Exposure to an index of bank shares is an obvious option. The Euro Stoxx bank index known as SX7P, which comprises 48 banks, currently has more than a third of its exposure to three large European firms: HSBC, Santander and BNP Paribas.

That seems to offer a degree of security, along with gearing to a potential recovery for the sector. But it is worth recalling that as recently as five years ago the index had a lot of exposure to three banks that have since seen a collapse in their value, in the form of Deutsche, Barclays and Standard Chartered.

And HSBC, Santander and BNPP have all had their own regulatory and reputational challenges, even if their balance-sheet strength allowed them to manage the impact of fines and stress test failures. 

Relative value trades within the banking sector are an alternative way to bet on changes in fortune among firms.

Potential wager

One potential wager is a bet on a reversal in the relationship between US and European banks. The current narrative consensus that US banks are steadily squeezing their European rivals out of any market with a meaningful upside is reflected in both stock and credit prices.

So a long/short bet on the Euro Stoxx SX7P versus the KBW Nasdaq bank index might appeal as a prediction that European firms will recover some ground.

This view could also be expressed by selling credit default swap protection on a basket of European banks while buying protection on US banks.

There are other areas of potential upside in niche corners of the market for bank debt.
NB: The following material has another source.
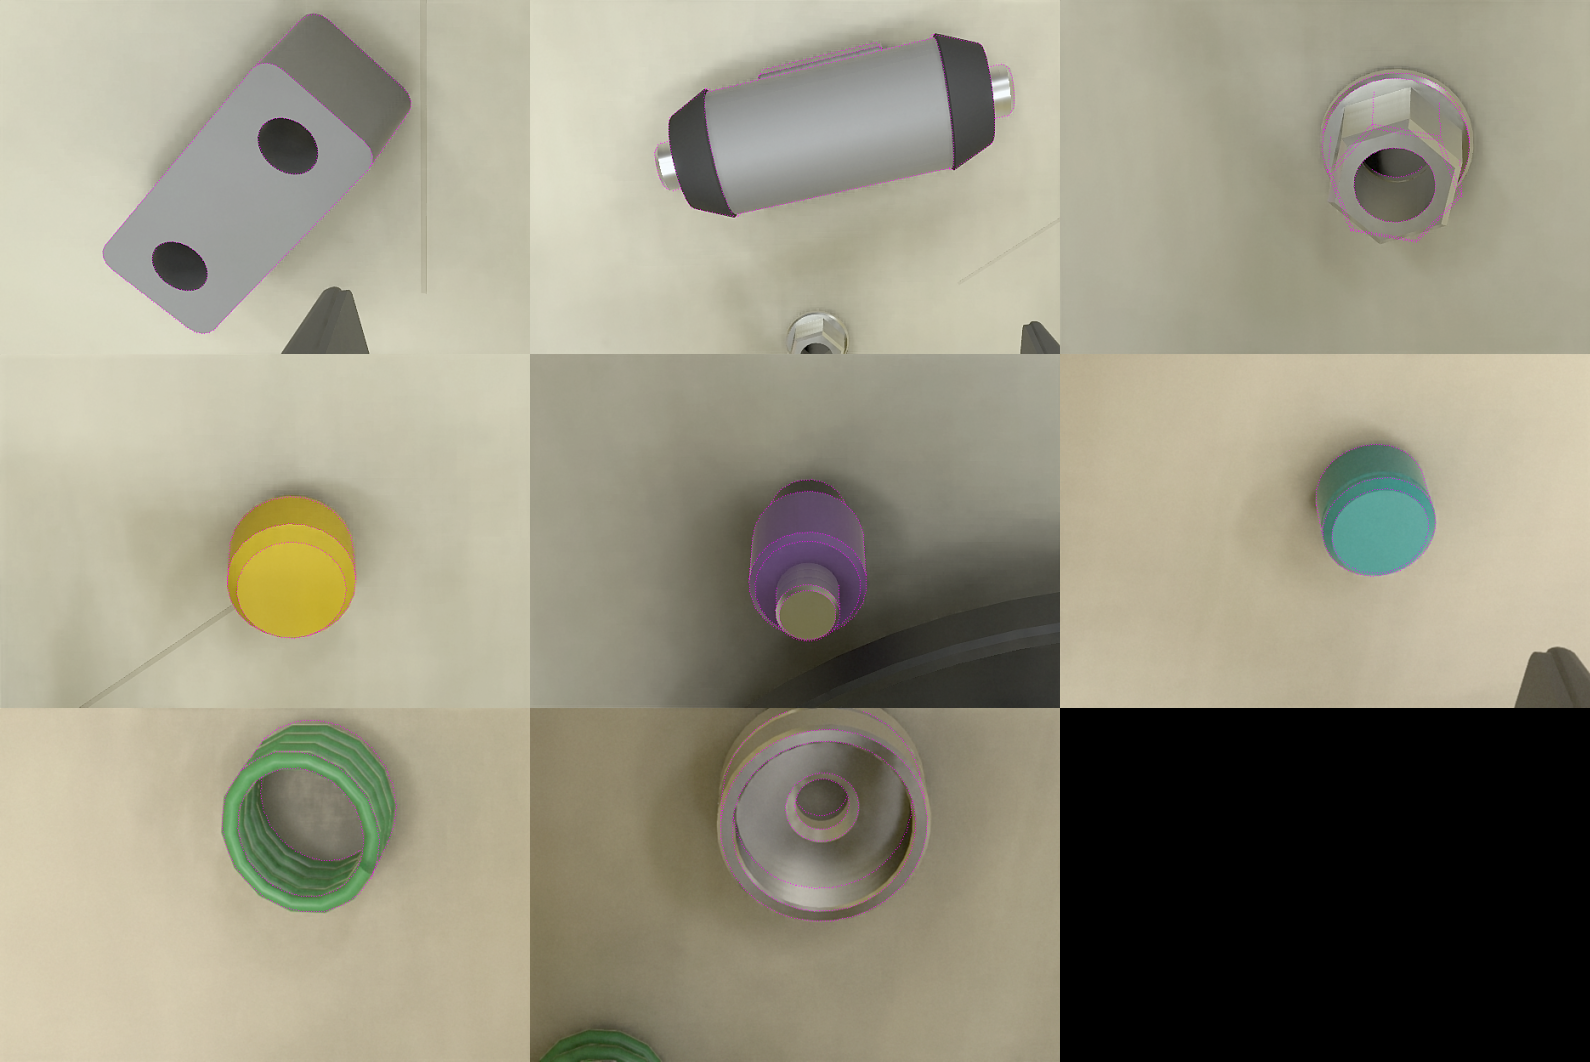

The market for European bank capital bonds that have equity-like characteristics could receive a boost from the recent Chinese move to allow dealers to swap bank-issued perpetual debt for liquid central bank bills, for example.

The Chinese move is aimed at bolstering its own banks, but if it pushes down yields on local bank debt, that in turn could prompt Asian investors to buy higher-yielding instruments from European banks, especially firms with brand appeal in Asia, such as HSBC and Standard Chartered.

But finely calibrated trades on a recovery in banking sector share valuations still face a fundamental Charlie Brown-style trap – the demonstrated ability of the executives who run banks to sabotage their own fortunes.